By Jessica Connor
Are there any limits on the authority of the secretary of General Conference to decide the number of delegates?
That’s what the United Methodist Judicial Council is being asked to determine when it convenes Oct. 27-30 in New Orleans.
The S.C. Conference is requesting a ruling on whether the secretary has the right to determine the number of delegates to General Conference. Per the United Methodist Constitution, delegates to the quadrennial General Conference must be no fewer than 600 and no more than 1,000, half of which must be clergy and half laity (Para. 13).
Every annual conference is entitled to two delegates. Beyond that, conferences get a proportional number of delegates based on a formula established in the Book of Discipline (Para. 502). But for years, the formula has produced delegates that are more than the 1,000 maximum, said S.C. Conference Secretary the Rev. Tim Rogers, who filed the brief for this conference. So the secretary of General Conference, currently the Rev. L. Fitzgerald Reist, is given the authority to adjust the number to bring it within constitutional limits.
But this year, Rogers said, the church is facing two notable issues when it comes to delegates. First, the addition of the Ivory Coast Conference (the newest and largest conference in the world) means other conferences must lose delegates to accommodate it. Second, there is some discussion in the church that General Conference is simply too big or cumbersome or costly, and that the secretary of General Conference might consider reducing the number of delegates to the bare minimum of 600. That would be a huge difference, given that South Carolina sent 20 delegates last year; this state could see its number halved.
“The issue is: Does the secretary of General Conference have the authority himself to reduce the size of General Conference more than is necessary to bring it within constitutional limits?” Rogers said.
Certainly, South Carolina will lose some delegates because of the new Ivory Coast members.
“But to do this (reduce the size more than necessary), you change the nature of the General Conference because you are changing the representation,” Rogers said. “That’s a drastic reduction.”
He said the General Conference actually has already voiced an opinion about whether the size should be reduced to the bare minimum. At the last conference, the Commission on the General Conference proposed a reduction to a minimum of 500 and maximum of 600 delegates, but the Legislative Committee on Conferences voted it down 46-0, and then the full conference voted it down 842-24.

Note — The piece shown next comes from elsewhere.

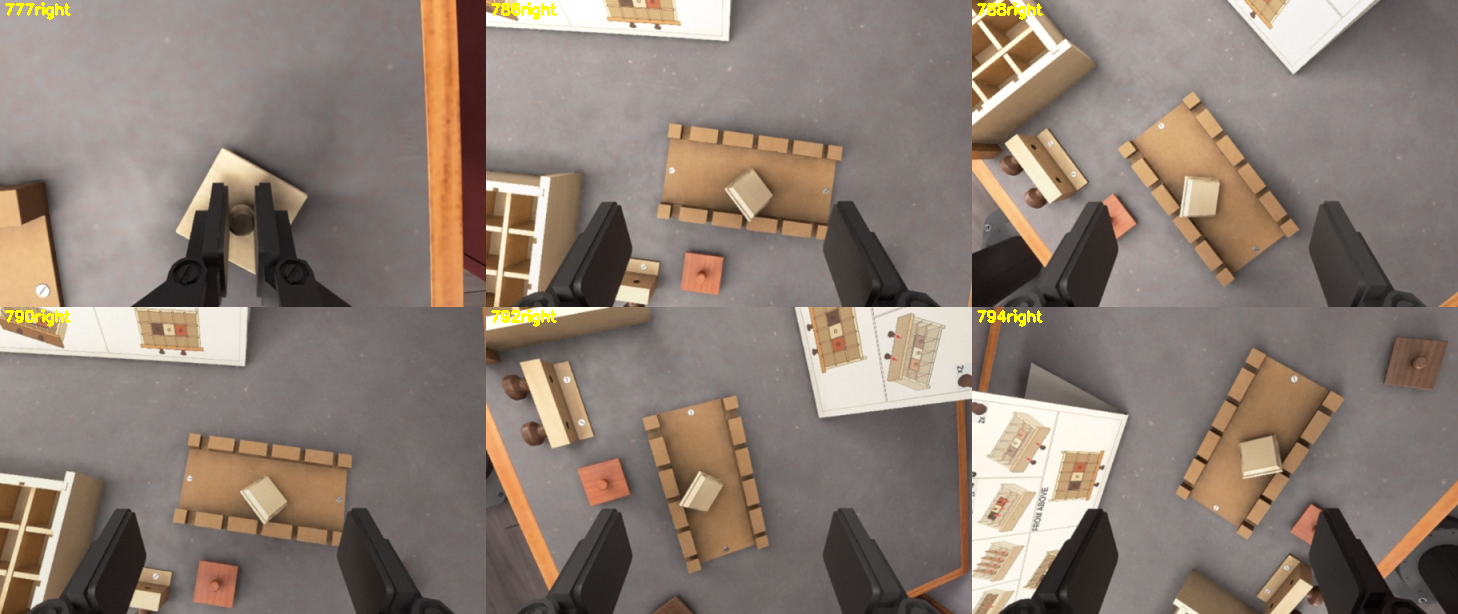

“It was defeated as completely as you can defeat something,” Rogers said.
Regardless of whether the secretary is contemplating this, the top court is being asked to determine if the secretary has such authority.
The Rev. Roger Gramling, president of the S.C. United Methodist Foundation who is a former secretary and former parliamentarian of the S.C. Conference, said the secretary of General Conference is an administrative officer and is therefore limited to the authority given him by the conference.
“The secretary of the General Conference has the authority to remedy a situation, but only in the case where the prescribed calculation results in a number of delegates where it’s below the minimum or above the maximum,” Gramling said. “I think the right to remedy is not the same as the right to set or determine the number of delegates to General Conference, and in doing so, the secretary would be exceeding his or her authority.”
The Rev. Sara White, who was a delegate to the last conference, said she agrees with South Carolina’s filing. She said there are several matters at hand, substantial matters about cost and size that cannot be answered by just cutting the number of delegates.
“What I read in the Discipline does not give the secretary this kind of across-the-board powers,” White said. “It’s a matter for General Conference to decide, not the secretary.”
Thirty other cases are also on the Judicial Council’s fall docket. The top court will revisit a decision allowing a Virginia pastor to bar a gay man from joining his congregation. The court also is being asked to reconsider a decision upholding the dismissal of a S.C. clergyman, Jimmy J. Montgomery, accused of having an ongoing affair with a married woman.